March 29, 2017 at 4:15 am

Some 64 per cent of Israelis are less willing to support a full withdrawal from the occupied West Bank as part of a settlement agreement to establish a Palestinian State, according to a new poll released yesterday by the Jerusalem Centre for Public Affairs. Israelis are currently more sceptical than ever that the Palestinians will take the steps necessary to strike a peace accord with the Jewish state.

The poll showed that only ten per cent of Israelis agree on handing over the Al-Aqsa Mosque to the Palestinian sovereignty, while 83 per cent oppose the proposal.

“Seventy-nine per cent say it is important to retain a unified Jerusalem under Israeli sovereignty, while 15 per cent say it is not important,” according to the poll results.

Read: 36% of non-religious Jews want to leave Israel

As 17 per cent of the Jewish population believe that Israel should agree to the establishment of a Palestinian state in all of the West Bank, 77 per cent said it should not.

On the confederation between a future Palestinian state and Jordan, 48 per cent favoured the idea, while 33 per cent were opposed.

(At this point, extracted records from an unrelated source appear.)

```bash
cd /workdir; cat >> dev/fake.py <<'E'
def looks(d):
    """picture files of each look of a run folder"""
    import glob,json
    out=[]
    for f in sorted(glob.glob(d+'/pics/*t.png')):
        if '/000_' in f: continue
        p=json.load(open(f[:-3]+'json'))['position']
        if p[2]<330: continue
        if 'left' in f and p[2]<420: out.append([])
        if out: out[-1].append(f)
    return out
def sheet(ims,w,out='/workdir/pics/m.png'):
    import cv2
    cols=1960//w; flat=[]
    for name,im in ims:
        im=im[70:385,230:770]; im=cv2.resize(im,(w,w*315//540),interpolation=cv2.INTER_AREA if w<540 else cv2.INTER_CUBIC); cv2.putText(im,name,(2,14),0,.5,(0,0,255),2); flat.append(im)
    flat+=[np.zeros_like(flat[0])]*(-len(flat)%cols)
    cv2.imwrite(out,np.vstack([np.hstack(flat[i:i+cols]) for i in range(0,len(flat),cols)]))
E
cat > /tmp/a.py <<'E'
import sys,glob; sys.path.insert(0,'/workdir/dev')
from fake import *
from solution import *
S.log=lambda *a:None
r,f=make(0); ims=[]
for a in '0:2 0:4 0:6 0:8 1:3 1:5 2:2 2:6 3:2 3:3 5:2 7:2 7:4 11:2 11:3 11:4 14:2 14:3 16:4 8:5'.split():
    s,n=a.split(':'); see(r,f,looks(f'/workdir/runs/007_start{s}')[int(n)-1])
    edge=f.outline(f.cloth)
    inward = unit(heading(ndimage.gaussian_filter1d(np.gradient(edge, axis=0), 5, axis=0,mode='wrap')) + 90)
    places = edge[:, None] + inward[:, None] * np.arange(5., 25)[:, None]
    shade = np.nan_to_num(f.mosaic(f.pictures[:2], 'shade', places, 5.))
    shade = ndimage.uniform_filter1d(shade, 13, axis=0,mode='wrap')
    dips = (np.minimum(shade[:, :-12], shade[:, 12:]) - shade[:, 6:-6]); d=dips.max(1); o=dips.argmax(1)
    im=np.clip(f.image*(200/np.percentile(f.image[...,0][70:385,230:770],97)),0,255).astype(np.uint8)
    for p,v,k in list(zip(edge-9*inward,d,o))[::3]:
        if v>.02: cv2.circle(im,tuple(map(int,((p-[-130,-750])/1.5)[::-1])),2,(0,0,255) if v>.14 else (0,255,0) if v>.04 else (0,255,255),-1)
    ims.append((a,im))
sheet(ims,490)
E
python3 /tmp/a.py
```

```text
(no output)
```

In a major shift in the Israeli public opinion, the majority polled expressed reluctance to agree with the parameters put forward by former US President Bill Clinton during his last days in office. Support for the parameters has dropped from 55 per cent in 2005 to 29 per cent today.

Right-wing politics

“There has been a gradual decrease of [Jewish] Israeli willingness to agree to a withdrawal from the West Bank as part of a peace agreement – from 60 per cent in 2005 to 36 per cent in 2017,” according to the results. “There has also been a decline in support for the Clinton Parameters from 55 per cent in 2005 to 29 per cent in 2017.”

Under those parameters, a demilitarised Palestinian state would be established in the West Bank, Jerusalem would be divided as the capital of both nations, and Al-Aqsa Mosque would fall under the sovereignty of Palestinian hands with Israel retaining control of the Western Wall.

Read: Israel’s occupation is ‘corrosive of human rights and democratic values’

In an interview with Quds Press yesterday, the Director-General of the Ministry of Tourism in the city of Jericho, Iyad Hamdan, said that the survey indicates the Jewish society’s extremism as well as an end to the establishment of a Palestinian state.

He added that the continuous delay in the settlement process from the Israeli side, the absence of Arab countries’ pressure and intervention, right-wing Israeli’s control over parliament, the continuation of the Israeli annexation activities of Palestinian-owned lands, and the  Judaisation of occupied Jerusalem, have led to the emergence of an extremist Jewish society.

“Israeli society will become more radical in the future and a stronger supporter of the Israeli right-wing.”

The survey was based on a sample of 521 Jewish Israeli adults. It has shown a reported maximum sampling error of 4.4 per cent.

According to a survey released in February, quoted by the Times of Israel, the majority of Jewish Israelis oppose plans, proposed by right-wing politicians, to annex large parts of the West Bank.